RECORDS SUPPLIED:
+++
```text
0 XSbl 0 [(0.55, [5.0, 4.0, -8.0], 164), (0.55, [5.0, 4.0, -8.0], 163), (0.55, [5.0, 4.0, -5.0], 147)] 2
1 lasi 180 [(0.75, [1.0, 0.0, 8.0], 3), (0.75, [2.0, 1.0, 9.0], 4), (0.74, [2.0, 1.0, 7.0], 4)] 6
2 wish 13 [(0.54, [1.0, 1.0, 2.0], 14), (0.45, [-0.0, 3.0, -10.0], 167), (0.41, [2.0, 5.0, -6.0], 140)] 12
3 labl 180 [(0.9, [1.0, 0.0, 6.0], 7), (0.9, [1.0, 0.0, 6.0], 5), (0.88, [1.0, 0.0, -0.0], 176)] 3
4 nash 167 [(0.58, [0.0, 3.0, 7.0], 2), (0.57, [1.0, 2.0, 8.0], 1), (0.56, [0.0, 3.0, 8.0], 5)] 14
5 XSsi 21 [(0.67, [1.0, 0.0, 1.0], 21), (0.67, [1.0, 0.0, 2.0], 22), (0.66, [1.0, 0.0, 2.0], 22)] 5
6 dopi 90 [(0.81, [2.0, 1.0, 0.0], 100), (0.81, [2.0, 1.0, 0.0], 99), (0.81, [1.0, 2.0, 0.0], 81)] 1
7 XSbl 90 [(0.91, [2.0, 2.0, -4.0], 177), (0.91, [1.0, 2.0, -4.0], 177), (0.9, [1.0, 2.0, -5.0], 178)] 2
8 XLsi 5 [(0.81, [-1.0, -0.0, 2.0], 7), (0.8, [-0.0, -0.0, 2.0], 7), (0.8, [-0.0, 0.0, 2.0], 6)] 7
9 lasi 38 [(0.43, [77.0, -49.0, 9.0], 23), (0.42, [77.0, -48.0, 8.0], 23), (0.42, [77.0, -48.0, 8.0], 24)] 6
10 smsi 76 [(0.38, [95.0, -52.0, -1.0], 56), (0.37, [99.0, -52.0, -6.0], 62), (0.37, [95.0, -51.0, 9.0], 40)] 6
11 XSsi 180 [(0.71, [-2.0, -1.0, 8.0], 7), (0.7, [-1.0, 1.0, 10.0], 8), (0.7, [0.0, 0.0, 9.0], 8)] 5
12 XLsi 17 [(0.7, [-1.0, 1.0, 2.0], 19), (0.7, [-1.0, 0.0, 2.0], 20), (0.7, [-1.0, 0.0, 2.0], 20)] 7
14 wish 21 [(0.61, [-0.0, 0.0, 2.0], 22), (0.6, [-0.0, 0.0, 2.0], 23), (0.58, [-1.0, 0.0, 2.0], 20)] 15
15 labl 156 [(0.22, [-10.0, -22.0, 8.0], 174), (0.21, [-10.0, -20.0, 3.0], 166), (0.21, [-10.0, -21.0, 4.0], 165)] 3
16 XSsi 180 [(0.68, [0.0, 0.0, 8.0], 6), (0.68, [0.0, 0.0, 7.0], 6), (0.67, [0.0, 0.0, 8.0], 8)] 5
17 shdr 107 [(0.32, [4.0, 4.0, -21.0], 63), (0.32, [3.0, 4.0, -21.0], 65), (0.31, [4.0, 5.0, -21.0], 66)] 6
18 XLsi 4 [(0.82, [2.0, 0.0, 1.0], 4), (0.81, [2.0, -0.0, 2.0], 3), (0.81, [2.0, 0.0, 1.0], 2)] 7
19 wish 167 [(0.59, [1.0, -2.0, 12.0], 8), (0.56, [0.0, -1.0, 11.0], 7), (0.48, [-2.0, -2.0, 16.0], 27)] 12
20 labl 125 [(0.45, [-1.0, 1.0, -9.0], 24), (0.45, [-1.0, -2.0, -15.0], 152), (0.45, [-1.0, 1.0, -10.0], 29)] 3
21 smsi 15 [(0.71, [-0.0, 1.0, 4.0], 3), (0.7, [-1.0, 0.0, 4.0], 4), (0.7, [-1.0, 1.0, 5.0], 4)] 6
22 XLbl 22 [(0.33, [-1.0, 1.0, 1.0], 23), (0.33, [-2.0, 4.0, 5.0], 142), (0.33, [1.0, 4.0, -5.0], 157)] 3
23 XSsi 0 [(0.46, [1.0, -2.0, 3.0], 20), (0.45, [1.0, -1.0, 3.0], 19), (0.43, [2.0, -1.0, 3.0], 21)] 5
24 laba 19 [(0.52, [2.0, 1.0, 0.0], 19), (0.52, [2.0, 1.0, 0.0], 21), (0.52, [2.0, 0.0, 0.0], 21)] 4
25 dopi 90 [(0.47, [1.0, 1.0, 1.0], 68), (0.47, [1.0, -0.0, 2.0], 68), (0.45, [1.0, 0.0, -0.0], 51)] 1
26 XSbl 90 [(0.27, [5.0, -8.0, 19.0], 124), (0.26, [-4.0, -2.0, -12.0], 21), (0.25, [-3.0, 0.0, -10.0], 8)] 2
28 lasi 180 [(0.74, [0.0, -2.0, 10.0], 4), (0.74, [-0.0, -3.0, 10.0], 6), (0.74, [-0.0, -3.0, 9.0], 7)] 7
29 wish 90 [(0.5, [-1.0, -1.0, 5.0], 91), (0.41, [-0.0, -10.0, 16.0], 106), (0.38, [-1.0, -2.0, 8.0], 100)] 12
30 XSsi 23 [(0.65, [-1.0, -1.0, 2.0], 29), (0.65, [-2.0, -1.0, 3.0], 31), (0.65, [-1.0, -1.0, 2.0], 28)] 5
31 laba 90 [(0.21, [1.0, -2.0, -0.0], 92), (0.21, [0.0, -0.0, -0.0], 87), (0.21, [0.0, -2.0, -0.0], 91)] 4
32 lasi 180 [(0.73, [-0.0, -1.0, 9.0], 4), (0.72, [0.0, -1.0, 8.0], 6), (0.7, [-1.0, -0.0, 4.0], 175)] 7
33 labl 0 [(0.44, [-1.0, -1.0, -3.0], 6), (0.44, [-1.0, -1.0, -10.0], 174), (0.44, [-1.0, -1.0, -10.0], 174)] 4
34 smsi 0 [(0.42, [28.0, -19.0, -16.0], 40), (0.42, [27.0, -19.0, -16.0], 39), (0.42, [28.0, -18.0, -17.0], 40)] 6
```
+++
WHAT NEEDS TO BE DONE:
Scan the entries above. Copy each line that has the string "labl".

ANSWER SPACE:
3 labl 180 [(0.9, [1.0, 0.0, 6.0], 7), (0.9, [1.0, 0.0, 6.0], 5), (0.88, [1.0, 0.0, -0.0], 176)] 3
15 labl 156 [(0.22, [-10.0, -22.0, 8.0], 174), (0.21, [-10.0, -20.0, 3.0], 166), (0.21, [-10.0, -21.0, 4.0], 165)] 3
20 labl 125 [(0.45, [-1.0, 1.0, -9.0], 24), (0.45, [-1.0, -2.0, -15.0], 152), (0.45, [-1.0, 1.0, -10.0], 29)] 3
33 labl 0 [(0.44, [-1.0, -1.0, -3.0], 6), (0.44, [-1.0, -1.0, -10.0], 174), (0.44, [-1.0, -1.0, -10.0], 174)] 4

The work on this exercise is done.